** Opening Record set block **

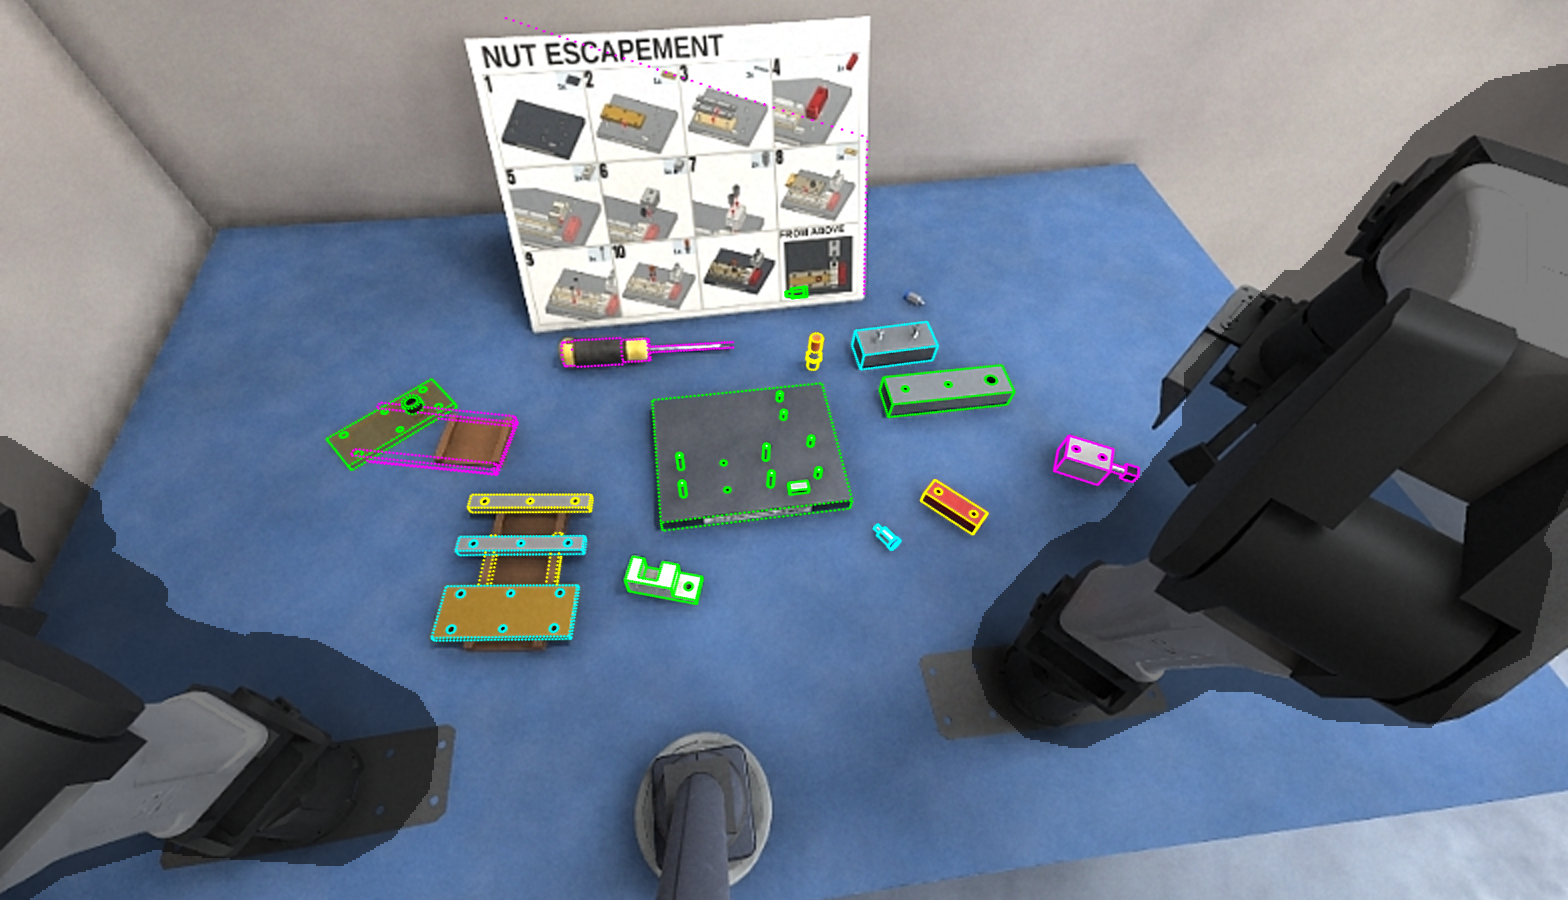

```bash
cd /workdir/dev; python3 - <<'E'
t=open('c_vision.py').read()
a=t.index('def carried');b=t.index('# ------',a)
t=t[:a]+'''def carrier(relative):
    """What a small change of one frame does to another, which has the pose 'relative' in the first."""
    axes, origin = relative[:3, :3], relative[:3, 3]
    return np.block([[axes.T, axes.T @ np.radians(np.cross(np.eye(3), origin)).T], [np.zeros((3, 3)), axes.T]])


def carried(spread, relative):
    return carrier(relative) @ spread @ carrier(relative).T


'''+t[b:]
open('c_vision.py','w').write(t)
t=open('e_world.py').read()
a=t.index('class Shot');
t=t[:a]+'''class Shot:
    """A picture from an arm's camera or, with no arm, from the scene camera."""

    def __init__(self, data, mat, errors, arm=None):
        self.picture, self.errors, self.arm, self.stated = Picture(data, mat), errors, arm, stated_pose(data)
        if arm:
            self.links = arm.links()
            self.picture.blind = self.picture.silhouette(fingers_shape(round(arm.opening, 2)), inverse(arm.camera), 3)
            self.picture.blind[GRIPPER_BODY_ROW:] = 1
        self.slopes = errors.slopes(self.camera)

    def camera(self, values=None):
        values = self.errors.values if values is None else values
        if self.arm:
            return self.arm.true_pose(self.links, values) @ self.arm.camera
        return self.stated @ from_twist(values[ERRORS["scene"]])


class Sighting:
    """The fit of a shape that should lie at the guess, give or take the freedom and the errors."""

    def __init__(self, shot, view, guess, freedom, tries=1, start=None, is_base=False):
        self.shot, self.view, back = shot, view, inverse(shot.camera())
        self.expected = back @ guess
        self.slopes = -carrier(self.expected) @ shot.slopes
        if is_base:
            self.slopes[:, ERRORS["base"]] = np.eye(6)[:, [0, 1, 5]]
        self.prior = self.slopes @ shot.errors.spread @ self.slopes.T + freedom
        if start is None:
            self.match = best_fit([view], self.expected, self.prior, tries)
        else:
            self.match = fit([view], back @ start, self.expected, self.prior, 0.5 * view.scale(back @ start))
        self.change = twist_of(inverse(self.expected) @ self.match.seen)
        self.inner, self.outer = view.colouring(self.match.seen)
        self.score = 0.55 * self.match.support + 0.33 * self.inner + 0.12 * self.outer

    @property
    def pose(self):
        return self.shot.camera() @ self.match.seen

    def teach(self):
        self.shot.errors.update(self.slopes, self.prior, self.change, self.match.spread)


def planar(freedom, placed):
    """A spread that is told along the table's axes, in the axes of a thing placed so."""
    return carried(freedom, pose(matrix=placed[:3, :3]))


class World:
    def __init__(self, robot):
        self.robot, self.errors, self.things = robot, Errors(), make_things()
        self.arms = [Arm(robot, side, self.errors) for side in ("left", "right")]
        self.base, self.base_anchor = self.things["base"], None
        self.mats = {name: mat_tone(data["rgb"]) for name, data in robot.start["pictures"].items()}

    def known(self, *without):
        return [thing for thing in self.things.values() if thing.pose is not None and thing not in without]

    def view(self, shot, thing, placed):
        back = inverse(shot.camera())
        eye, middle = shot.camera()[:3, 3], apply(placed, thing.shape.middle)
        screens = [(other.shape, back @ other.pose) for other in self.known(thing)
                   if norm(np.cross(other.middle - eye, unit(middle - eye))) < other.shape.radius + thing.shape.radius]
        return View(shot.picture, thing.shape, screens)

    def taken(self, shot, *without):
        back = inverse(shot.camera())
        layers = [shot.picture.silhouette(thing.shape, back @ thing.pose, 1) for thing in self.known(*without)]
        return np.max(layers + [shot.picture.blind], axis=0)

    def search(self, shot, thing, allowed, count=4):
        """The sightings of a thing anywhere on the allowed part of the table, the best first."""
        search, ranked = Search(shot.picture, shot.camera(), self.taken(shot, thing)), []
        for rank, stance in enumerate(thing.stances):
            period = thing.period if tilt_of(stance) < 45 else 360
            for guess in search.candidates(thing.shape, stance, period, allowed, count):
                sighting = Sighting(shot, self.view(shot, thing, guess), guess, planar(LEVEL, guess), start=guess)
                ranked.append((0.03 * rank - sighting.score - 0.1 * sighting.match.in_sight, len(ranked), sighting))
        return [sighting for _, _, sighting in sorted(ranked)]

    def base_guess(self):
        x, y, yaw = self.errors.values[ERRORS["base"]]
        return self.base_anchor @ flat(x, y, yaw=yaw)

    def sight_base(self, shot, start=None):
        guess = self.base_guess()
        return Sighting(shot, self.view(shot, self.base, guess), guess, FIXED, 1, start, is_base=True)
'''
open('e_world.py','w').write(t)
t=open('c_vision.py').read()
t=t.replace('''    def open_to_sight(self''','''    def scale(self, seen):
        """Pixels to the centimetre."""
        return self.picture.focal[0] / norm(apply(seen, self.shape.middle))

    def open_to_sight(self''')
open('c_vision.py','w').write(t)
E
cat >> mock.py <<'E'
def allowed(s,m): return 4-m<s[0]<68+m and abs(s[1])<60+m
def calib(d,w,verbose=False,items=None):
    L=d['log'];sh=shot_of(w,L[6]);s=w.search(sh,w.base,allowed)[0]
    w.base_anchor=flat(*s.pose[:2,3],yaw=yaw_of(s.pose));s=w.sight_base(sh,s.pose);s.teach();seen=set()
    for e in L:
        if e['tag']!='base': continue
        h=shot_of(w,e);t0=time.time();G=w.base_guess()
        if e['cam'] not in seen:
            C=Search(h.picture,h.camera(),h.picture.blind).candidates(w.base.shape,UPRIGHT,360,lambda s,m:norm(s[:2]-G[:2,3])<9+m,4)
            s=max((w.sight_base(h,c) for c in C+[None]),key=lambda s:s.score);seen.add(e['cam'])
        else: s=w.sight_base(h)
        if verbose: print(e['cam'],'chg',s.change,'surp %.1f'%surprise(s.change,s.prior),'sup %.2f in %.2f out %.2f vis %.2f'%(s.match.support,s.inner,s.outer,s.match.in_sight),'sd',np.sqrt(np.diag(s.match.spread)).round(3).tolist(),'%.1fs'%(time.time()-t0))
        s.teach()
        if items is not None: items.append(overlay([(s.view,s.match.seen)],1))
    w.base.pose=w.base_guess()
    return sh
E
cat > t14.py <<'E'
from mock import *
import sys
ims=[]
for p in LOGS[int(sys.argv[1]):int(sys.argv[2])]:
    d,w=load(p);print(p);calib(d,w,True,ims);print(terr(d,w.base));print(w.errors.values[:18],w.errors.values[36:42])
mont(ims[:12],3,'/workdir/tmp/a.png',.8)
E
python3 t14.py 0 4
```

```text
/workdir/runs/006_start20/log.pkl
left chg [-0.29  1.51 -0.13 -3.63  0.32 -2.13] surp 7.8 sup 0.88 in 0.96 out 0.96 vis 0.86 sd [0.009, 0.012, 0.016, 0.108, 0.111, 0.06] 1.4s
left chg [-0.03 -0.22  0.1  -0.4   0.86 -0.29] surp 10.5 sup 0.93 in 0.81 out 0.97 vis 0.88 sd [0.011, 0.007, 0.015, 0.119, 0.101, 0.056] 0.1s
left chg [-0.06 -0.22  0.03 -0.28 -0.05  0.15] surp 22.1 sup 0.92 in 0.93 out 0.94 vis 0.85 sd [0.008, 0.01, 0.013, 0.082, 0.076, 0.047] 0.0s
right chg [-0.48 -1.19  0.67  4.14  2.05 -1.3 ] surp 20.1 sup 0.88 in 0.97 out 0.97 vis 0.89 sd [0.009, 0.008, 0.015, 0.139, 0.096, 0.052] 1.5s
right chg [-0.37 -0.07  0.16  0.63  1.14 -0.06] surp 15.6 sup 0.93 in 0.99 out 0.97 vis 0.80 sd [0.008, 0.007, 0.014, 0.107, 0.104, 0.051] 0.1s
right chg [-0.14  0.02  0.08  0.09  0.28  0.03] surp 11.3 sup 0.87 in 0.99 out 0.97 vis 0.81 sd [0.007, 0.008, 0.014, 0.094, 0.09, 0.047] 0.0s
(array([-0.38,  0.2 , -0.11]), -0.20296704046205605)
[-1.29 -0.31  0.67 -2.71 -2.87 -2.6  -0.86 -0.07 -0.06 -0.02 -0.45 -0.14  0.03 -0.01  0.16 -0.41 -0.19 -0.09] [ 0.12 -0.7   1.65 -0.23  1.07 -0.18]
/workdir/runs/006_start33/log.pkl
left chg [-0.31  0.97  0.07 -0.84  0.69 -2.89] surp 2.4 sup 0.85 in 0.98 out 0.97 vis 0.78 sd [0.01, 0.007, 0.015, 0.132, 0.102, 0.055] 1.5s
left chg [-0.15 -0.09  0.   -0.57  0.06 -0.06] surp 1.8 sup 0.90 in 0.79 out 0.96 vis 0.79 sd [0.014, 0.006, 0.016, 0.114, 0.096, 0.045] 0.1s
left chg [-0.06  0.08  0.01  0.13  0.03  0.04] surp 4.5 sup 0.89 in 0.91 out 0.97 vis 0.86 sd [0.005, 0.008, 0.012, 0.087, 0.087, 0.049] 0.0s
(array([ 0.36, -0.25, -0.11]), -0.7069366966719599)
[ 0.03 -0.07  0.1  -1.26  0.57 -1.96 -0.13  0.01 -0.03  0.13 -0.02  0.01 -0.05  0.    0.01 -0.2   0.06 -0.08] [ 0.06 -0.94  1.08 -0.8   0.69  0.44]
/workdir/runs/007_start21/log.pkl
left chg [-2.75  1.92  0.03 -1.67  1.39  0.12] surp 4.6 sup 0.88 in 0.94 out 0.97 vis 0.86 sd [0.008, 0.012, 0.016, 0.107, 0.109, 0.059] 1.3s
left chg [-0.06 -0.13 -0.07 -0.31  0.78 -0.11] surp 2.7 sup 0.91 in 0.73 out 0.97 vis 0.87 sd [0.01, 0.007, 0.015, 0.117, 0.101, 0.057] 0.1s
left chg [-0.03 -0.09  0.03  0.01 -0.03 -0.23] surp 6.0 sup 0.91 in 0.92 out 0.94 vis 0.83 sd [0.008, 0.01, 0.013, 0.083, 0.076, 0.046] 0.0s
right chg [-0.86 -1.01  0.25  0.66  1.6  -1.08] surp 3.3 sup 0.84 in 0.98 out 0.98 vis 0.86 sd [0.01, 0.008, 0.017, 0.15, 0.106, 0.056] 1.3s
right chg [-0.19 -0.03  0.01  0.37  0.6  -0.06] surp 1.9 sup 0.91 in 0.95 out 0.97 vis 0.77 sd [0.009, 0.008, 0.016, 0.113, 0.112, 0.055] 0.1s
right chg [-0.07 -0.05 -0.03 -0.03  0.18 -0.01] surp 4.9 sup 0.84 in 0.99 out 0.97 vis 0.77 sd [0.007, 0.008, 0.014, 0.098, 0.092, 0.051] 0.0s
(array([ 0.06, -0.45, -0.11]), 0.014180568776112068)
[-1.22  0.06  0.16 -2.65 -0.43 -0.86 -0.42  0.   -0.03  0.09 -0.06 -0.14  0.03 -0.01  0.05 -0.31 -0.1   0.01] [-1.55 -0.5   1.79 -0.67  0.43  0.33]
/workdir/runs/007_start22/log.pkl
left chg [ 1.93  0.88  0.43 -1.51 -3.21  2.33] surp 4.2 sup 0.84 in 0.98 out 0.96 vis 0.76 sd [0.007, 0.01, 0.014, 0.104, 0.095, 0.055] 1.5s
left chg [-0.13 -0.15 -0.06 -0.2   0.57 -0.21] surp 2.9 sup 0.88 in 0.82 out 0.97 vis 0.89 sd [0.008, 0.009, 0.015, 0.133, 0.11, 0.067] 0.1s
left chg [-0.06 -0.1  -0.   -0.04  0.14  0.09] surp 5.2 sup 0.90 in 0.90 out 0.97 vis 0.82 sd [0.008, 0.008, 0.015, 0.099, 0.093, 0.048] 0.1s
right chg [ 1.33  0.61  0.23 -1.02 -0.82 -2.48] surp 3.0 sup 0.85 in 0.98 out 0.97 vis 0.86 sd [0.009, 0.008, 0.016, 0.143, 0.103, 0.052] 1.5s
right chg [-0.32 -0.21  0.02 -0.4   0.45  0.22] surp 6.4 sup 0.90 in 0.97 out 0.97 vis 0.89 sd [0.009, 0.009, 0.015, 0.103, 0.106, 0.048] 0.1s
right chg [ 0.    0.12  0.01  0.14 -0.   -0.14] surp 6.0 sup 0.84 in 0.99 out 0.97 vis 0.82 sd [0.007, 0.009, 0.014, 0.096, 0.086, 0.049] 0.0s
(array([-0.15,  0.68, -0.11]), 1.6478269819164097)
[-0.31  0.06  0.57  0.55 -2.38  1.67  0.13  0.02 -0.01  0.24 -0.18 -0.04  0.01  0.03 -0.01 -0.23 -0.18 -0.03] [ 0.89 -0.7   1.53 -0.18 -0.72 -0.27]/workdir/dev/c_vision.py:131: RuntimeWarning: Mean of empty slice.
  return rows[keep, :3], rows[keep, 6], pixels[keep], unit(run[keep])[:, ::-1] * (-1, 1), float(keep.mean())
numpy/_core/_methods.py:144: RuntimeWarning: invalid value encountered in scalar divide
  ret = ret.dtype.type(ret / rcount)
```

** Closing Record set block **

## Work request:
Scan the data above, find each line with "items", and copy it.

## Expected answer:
        self.mats = {name: mat_tone(data["rgb"]) for name, data in robot.start["pictures"].items()}
def calib(d,w,verbose=False,items=None):
        if items is not None: items.append(overlay([(s.view,s.match.seen)],1))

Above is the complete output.